As a construction professional, you have a passion for buildings. After completing a project, you tell stories about the job, enter design and construction contests, and point out buildings to family and friends, saying, “I built that.” Your heart pounds with excitement when you find a solution to a construction problem, and you see the beauty in the parts of buildings consumers may find mundane.
Yet, too often, Americans overlook your passion and choose to demolish a building instead of carefully deconstructing it so parts of it may be used again. True, deconstruction takes longer than demolition, it may cost more, and Americans don’t have a lot of time or money these days. However, there is new evidence that suggests not only will deconstruction allow you to preserve and protect your passion, but it can be done almost as quickly as and less expensively than demolition. In addition, deconstruction can address some of our nation’s current woes, specifically job creation.
According to the Washington, D.C.-based Institute for Local Self-Reliance, deconstruction is defined as systematic disassembly of a building with the purpose of recovering valuable materials for reuse in construction, renovation or manufacturing into new products. Dave Bennink, owner of RE-USE Consulting, Bellingham, Wash., has been deconstructing for 19 years and currently is the Chicago-based Building Materials Reuse Association’s National Building Deconstructor of the Year. Bennink notes the word deconstruction tends to make people think about taking a whole building down, but a lot of his work is in remodeling or renovation. “There are all sorts of opportunities to deconstruct, like when you incorrectly measure for a window and it doesn’t fit and you can’t return it. Or when you complete a ‘pop top’—remove the roof, add a story to the home and put the roof back on. Deconstruction is really about keeping things out of the landfill.”

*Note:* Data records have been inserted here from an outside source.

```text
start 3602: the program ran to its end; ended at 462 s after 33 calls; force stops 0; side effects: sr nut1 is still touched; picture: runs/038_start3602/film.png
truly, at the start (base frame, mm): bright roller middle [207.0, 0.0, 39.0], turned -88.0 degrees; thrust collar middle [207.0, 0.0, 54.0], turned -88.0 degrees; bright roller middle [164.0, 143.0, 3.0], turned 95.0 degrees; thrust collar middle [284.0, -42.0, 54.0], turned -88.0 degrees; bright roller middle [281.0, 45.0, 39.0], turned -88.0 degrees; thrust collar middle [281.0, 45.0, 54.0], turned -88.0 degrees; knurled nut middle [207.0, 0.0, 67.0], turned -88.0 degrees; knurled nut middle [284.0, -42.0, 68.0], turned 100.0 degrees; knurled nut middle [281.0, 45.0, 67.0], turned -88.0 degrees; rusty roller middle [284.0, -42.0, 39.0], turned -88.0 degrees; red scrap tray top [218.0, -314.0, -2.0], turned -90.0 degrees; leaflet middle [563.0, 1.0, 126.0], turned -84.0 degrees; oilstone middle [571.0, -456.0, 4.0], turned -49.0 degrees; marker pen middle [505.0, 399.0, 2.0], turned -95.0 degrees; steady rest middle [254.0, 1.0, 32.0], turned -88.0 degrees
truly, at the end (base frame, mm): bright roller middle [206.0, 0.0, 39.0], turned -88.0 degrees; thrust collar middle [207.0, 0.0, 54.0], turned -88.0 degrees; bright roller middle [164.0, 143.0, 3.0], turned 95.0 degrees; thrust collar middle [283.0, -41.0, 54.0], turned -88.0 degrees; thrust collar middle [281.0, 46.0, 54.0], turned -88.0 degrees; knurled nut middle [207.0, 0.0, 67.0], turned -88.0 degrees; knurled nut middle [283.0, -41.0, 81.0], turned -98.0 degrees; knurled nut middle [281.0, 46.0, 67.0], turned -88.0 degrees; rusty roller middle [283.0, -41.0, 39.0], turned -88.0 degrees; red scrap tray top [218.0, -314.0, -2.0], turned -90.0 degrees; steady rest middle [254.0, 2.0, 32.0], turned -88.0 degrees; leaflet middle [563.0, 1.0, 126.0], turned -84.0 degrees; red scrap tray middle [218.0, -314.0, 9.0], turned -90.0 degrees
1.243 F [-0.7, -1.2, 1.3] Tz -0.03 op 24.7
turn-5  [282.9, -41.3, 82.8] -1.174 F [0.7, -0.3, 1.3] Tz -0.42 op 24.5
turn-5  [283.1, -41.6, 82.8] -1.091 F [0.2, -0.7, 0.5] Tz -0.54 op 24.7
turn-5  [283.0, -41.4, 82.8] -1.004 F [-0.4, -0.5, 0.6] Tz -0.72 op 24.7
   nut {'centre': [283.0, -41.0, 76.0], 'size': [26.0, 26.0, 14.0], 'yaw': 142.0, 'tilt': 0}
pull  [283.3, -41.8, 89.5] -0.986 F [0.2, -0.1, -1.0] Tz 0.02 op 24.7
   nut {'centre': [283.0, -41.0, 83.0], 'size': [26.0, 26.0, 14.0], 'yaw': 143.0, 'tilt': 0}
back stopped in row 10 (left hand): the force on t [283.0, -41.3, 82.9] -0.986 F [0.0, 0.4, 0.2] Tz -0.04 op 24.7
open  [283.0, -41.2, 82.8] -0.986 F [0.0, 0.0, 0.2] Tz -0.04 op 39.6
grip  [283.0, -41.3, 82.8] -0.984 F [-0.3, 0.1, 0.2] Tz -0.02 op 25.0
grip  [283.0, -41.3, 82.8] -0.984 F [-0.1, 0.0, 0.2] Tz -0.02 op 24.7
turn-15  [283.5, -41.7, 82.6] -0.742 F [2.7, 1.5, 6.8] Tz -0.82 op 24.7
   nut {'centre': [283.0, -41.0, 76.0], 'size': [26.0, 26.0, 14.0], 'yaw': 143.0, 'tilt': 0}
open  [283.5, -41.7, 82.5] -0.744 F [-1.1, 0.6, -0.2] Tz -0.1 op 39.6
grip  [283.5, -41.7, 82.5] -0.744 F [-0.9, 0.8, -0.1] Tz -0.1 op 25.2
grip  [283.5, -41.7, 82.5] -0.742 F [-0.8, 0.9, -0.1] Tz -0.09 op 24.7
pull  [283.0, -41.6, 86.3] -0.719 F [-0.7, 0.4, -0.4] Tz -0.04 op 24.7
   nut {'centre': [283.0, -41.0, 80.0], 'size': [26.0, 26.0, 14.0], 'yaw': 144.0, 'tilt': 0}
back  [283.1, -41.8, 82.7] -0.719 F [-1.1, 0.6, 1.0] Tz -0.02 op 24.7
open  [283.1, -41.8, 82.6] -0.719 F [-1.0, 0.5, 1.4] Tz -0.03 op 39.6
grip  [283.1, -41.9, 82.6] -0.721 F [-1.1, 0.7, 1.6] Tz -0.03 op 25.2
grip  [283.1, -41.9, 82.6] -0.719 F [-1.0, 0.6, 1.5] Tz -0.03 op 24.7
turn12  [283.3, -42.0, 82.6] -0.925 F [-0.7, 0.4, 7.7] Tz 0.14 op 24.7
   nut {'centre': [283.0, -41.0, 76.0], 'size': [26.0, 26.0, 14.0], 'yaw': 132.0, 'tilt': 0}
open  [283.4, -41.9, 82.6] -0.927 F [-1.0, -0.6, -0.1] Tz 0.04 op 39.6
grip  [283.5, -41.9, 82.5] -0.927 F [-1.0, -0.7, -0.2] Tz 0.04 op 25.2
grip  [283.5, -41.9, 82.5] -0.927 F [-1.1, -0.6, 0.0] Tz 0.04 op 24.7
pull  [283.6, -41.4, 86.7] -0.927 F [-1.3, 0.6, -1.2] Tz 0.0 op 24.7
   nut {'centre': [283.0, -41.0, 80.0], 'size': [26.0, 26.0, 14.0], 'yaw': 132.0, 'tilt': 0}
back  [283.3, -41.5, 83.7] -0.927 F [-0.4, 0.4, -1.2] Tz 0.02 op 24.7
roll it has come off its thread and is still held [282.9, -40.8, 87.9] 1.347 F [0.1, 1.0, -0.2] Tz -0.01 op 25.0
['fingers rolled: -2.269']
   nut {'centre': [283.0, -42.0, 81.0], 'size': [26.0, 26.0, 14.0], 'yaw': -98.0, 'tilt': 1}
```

Bennink travels around the country teaching others how to make deconstruction work financially. “I looked at how people were deconstructing—doing things all by hand, taking forever—and then I looked at demolition and how they follow a routine and take very little time, so I came up with a hybrid of the two,” he says. “What I call hybrid deconstruction is a series of techniques that minimizes time and maximizes landfill diversion. Basically, from the owners’ standpoint, it minimizes the time we’ll be on the project but maximizes the benefits for them.”
In addition to his systematic approach to deconstruction, tax deductions are part of making deconstruction work financially. When remodeling contractors are paid to carefully remove items, such as kitchen cabinets or pre-hung doors, their clients recoup the added labor costs by collecting a tax deduction (and avoiding disposal costs). For example, the Evanston Rebuilding Warehouse, Evanston, Ill., is a 501(c)(3) nonprofit and accepts salvaged materials and issues a confirmation letter with an itemized inventory for tax purposes. A typical whole-house remodel includes salvaged hardwood flooring, cabinets, doors, windows and lighting. The appraised value varies widely, but typically is around $14,500. Assuming a federal tax bracket of 28 percent, the after-tax cash value for these materials is around $4,000. Avoiding loading/hauling/disposal costs saves the homeowner another $1,000. Therefore, a homeowner choosing deconstruction would receive a benefit of around $5,000. There may be regional differences in demolition and landfill fees, but the value of the deduction frequently justifies the added labor costs.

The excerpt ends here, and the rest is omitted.